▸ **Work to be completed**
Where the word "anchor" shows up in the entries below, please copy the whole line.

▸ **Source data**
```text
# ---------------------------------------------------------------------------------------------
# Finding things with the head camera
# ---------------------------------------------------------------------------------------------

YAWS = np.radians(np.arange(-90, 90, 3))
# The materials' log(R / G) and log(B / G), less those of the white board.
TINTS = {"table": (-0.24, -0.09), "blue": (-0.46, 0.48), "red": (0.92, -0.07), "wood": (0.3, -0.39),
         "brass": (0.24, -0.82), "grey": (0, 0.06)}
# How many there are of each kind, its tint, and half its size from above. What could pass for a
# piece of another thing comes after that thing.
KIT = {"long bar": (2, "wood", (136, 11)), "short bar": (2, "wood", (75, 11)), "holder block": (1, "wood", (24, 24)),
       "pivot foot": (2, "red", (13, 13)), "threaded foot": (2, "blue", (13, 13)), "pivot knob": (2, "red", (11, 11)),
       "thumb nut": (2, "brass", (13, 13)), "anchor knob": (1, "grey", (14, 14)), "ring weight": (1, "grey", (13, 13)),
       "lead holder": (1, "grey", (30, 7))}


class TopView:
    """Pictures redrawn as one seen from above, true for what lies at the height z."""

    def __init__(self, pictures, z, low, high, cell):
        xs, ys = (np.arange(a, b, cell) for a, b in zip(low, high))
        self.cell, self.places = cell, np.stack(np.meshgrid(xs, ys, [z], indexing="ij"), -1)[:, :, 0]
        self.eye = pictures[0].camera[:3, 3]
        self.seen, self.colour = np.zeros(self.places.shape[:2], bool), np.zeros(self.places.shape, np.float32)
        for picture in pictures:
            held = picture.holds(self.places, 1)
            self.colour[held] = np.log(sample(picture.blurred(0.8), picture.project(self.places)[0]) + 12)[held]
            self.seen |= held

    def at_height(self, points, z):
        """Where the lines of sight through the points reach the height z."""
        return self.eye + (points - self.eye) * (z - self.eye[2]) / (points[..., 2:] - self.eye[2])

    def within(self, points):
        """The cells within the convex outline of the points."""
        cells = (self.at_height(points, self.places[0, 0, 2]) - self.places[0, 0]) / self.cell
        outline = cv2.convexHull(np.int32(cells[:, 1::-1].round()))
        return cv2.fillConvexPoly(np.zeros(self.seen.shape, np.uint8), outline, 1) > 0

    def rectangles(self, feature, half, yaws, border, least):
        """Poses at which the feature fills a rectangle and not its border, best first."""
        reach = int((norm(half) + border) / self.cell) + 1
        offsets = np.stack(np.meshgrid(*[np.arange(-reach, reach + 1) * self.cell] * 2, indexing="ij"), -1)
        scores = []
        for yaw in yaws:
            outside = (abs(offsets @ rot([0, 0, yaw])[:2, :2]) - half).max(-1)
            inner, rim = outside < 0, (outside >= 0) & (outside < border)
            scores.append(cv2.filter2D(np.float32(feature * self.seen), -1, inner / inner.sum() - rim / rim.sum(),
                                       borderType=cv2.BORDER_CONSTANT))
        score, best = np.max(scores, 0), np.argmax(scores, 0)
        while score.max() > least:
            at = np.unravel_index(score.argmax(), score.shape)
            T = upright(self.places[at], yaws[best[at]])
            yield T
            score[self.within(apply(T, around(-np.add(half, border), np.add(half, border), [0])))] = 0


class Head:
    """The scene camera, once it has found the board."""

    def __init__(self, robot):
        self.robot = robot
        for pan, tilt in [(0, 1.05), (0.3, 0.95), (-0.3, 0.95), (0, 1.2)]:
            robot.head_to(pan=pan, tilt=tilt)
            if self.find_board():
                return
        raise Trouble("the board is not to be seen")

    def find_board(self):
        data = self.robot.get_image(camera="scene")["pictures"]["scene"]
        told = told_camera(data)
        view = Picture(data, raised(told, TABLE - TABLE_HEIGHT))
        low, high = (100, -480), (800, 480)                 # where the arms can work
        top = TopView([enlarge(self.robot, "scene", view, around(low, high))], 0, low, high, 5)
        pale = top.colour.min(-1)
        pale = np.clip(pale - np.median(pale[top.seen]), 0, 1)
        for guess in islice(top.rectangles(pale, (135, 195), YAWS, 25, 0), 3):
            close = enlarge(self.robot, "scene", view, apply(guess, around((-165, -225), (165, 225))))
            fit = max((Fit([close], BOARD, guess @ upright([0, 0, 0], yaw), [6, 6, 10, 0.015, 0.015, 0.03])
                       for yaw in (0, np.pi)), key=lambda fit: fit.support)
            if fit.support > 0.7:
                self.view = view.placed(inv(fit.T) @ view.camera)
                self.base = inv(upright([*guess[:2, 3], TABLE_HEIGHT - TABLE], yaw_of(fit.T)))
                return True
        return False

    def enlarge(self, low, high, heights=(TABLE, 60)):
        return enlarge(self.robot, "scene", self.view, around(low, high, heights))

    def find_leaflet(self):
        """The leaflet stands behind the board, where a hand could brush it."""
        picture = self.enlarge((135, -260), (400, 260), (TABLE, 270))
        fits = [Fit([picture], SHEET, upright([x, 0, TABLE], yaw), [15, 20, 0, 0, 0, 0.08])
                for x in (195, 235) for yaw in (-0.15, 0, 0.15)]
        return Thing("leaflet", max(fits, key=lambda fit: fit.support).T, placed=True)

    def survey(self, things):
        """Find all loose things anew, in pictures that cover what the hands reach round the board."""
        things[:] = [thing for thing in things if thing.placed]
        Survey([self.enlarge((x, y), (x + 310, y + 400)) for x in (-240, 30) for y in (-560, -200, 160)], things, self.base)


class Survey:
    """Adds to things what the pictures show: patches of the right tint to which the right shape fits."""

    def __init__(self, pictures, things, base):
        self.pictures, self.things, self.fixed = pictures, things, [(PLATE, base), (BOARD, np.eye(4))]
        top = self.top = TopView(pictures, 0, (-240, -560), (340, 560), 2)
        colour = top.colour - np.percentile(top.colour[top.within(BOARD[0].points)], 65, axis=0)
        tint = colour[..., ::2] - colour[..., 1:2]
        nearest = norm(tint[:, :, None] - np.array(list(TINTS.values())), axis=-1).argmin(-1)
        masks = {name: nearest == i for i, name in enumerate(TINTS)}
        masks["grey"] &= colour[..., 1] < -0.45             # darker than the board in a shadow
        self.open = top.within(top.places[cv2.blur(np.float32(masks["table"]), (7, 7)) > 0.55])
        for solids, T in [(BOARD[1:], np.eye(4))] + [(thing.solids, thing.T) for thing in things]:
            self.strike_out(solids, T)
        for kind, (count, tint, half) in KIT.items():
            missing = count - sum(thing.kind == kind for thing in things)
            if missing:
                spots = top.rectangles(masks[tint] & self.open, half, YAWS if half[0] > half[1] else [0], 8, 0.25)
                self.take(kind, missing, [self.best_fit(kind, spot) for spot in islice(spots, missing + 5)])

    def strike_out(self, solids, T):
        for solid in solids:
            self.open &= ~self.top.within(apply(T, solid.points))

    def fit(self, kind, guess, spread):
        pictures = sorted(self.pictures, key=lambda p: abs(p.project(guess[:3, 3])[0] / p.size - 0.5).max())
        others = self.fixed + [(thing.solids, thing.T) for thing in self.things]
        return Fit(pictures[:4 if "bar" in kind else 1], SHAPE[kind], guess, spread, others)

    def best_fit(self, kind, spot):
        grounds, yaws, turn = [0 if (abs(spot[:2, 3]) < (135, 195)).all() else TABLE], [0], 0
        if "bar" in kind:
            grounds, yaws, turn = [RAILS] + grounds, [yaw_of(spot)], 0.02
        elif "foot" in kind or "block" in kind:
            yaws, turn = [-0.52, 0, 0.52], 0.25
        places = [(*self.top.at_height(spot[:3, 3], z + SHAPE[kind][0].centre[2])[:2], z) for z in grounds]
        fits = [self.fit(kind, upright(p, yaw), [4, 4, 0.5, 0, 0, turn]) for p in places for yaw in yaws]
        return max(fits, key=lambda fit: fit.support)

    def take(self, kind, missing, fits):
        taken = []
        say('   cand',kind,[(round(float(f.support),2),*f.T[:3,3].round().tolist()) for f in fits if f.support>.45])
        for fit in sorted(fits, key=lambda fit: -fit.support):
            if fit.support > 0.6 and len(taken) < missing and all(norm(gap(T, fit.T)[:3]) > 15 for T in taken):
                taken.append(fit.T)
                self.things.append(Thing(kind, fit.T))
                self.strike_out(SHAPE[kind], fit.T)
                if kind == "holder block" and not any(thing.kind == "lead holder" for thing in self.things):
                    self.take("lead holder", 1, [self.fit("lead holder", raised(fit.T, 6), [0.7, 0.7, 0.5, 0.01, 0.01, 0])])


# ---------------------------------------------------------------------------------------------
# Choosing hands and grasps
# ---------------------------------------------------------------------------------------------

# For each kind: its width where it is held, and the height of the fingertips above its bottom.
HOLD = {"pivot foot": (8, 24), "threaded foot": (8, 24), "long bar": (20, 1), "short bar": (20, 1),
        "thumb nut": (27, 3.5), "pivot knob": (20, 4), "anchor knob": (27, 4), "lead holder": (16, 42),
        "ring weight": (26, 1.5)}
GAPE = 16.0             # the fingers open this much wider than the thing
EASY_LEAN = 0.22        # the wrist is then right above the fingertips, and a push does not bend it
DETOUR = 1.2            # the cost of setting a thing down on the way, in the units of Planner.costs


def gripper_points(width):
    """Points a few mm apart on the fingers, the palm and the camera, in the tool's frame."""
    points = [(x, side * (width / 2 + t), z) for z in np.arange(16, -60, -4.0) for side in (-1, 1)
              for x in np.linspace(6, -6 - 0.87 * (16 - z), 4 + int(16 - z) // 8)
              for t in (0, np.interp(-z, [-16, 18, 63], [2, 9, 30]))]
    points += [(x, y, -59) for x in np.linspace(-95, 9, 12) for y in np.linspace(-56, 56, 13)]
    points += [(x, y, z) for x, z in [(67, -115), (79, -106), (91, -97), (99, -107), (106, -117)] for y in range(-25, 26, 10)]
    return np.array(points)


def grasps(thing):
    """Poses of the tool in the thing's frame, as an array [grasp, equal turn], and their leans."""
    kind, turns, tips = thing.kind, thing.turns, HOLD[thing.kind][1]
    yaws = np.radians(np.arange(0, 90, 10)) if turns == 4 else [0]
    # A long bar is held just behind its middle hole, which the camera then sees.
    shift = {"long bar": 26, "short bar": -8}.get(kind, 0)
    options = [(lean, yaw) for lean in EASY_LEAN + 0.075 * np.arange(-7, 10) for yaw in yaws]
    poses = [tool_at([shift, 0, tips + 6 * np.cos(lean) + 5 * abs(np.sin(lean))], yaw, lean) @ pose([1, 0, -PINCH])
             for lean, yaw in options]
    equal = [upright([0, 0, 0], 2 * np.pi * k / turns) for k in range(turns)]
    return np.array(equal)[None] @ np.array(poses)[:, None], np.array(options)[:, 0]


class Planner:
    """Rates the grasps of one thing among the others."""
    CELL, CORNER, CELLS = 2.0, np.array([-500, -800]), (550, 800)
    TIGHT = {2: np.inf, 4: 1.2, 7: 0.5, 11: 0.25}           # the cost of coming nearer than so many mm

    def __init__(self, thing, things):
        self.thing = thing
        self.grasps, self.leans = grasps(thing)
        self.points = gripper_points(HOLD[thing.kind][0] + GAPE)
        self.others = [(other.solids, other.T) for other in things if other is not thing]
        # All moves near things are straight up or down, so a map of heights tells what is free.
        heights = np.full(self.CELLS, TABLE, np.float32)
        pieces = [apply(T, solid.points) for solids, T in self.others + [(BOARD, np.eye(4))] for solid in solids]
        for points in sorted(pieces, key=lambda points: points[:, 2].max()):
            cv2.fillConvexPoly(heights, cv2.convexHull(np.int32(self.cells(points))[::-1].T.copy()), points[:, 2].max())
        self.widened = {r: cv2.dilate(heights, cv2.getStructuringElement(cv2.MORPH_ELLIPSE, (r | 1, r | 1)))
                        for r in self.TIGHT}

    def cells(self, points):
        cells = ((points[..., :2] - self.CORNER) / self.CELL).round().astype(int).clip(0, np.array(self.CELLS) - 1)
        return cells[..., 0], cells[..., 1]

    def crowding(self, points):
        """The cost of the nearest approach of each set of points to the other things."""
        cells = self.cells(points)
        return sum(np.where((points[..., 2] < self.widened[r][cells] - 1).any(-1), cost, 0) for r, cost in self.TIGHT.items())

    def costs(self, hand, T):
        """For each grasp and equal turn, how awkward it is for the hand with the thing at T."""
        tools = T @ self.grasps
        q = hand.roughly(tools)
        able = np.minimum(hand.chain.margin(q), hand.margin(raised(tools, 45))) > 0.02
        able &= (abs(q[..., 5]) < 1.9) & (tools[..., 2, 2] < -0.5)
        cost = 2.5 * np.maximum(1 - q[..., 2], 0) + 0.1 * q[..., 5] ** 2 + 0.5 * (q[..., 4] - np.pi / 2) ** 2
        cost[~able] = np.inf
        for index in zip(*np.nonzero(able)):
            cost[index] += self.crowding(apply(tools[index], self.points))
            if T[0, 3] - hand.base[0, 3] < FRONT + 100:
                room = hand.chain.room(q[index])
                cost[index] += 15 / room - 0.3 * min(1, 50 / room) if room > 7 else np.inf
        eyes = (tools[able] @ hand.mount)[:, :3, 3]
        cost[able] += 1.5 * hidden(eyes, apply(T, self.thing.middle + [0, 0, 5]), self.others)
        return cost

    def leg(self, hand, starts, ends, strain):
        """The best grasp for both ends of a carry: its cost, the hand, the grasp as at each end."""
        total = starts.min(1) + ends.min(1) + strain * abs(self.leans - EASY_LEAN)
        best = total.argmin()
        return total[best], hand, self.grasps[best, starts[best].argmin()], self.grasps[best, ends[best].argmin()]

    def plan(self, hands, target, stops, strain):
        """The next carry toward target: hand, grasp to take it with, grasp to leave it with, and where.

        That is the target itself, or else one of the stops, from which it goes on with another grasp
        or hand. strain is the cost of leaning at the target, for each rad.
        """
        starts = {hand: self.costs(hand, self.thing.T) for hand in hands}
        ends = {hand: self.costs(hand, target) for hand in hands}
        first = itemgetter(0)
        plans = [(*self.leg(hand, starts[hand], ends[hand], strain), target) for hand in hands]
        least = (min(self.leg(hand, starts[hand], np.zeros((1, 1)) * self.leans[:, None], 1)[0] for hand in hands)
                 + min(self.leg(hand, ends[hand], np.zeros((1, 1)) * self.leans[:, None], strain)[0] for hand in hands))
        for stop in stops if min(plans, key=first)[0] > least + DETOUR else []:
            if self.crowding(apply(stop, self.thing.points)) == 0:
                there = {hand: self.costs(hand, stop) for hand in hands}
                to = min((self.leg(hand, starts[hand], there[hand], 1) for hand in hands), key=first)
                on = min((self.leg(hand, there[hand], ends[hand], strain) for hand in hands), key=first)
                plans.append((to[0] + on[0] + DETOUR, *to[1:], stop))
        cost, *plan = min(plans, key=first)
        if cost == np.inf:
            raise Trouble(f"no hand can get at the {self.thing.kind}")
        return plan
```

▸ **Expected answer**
       "thumb nut": (2, "brass", (13, 13)), "anchor knob": (1, "grey", (14, 14)), "ring weight": (1, "grey", (13, 13)),
        "thumb nut": (27, 3.5), "pivot knob": (20, 4), "anchor knob": (27, 4), "lead holder": (16, 42),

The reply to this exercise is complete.